I don’t know what, if any, impact putting a sign in your yard has against all of that. I do know that on Saturday when I drove to a small town an hour or so northeast of here, I stopped seeing Black Lives Matter (and, for that matter, “we’re in this together”-type COVID signs) the moment I left the city limits, though I saw signs for both Democratic and Republican candidates in about equal measure.

These days when I walk the dog, I’ve been slowly rewriting the lyrics of Phil Ochs’s classic “Love Me, I’m a Liberal” for the present moment. “I cried when they killed George Floyd/Tears ran down my spine/And I cried when they shot Philandro/As though I’d lost a brother of mine/But you protesters got what was coming/You got what you asked for this time/So love me, love me, love me, I’m a liberal,” mine starts. Other than updating some references and language, though, I keep realizing it doesn’t need much rewriting. “If you ask me to bus my children, I hope the cops take down your name” could be said just as easily by the white moderate today as it was in 1965, at least to judge by the number of coded conversations I read on school and “mama” discussions groups on Facebook.
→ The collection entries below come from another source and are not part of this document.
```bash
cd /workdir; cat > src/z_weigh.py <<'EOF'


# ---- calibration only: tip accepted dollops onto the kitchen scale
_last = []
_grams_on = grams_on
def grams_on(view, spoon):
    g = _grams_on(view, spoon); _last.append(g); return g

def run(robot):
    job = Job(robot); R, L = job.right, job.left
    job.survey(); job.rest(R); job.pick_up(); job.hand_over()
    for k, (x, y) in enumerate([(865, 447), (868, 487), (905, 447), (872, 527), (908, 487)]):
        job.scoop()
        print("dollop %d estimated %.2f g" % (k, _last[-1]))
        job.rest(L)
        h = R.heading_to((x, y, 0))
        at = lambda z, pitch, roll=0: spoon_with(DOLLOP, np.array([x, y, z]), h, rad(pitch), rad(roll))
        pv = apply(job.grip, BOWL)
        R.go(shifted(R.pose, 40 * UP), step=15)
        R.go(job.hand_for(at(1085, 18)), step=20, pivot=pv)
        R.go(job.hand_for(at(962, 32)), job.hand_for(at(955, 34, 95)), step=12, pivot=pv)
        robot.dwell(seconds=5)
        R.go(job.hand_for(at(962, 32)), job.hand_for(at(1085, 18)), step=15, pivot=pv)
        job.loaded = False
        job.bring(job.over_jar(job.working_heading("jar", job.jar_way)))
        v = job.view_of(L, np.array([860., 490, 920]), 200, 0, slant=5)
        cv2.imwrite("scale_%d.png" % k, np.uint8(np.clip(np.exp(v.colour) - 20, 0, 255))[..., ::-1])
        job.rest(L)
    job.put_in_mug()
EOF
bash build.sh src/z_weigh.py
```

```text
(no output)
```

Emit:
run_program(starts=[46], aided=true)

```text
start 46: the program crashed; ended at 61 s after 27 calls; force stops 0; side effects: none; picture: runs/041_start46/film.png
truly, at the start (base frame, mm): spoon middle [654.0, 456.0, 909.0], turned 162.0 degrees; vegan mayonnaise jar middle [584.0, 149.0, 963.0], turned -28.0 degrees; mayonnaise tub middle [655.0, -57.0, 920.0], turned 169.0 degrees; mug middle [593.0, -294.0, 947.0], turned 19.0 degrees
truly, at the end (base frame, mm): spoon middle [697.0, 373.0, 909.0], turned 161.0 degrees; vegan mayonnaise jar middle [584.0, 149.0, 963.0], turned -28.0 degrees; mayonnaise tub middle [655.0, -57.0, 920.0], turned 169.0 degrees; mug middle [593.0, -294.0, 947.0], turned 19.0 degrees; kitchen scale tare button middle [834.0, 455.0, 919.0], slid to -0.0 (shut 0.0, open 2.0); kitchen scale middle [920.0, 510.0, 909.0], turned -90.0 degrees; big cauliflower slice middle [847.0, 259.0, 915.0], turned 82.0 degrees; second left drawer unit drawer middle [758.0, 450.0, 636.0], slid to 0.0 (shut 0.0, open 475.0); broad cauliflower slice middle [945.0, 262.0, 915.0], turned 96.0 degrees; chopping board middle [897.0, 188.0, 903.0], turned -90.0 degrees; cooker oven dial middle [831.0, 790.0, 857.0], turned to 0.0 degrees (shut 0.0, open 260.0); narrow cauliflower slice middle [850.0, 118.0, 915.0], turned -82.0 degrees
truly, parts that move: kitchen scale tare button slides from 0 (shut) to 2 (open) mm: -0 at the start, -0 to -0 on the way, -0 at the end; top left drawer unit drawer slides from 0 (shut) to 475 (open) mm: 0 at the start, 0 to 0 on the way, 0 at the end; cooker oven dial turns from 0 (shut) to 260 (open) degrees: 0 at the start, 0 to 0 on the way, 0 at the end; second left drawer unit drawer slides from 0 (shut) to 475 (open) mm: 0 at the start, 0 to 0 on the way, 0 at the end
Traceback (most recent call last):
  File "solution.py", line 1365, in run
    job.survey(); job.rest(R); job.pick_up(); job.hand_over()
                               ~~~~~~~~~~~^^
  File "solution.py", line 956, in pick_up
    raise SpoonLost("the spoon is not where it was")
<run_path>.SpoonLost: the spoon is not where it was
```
I started this post days ago. In the meantime, at least one more Black man has been shot by police.* I just now read reports of multiple Black Lives Matter signs shot full of bullet holes in my town, though none I know of in my neighborhood. I do not know how to count how many Black people have been rejected for jobs or housing, how many have been followed in stores, how many have received subpar medical care, how many junior high girls have been disciplined for dress code infractions (hint: it’s a disproportionately higher number than for white girls, at least in data collected from the school district here a few years back), or how many Black kids have entered the juvenile justice system.

Some of those numbers we can track; others we’ll have no way of ever knowing. I was able to attend a chunk of an implicit bias training my city offered last week before childcare duties took over, and among other things the presenter showed was a non-fatal but still consequential traffic stop wherein two young Black men in a rental car were stopped and arrested on the unfounded suspicion that the car was stolen and that they had drugs in it. It’s appalling, but then so is the story a friend once told me of her workplace (one of those much lauded small local businesses) wherein a Black man came in with resume and, the moment he left, the boss tore it up with a remark I won’t repeat.

I hope we—and by we here I mean white people—can start thinking about the ways Black lives matter in our own lives. Most of us aren’t cops and never will be; most of us don’t carry guns. We don’t carry fountain pens much anymore, either, but Woody Guthrie had it right—“Some’ll rob you with a six-gun, some with a fountain pen.” That pen (or the trash can where that resume landed, or the Black woman getting followed around the store, are often just as harmful as a bullet.

*That Walter Wallace’s family had called for an ambulance to get him to the hospital for help and then the police showed up instead is particularly horrifying to those of us who have gone through such calls ourselves. The Utah teenager who was shot after his mother called for an ambulance is not a story I should have read on the first days of school, but it’s one that caused many people I know to wonder if he only came out alive because he is white. The Washington Post keeps data on fatal shootings; mental health status is among the leading causes.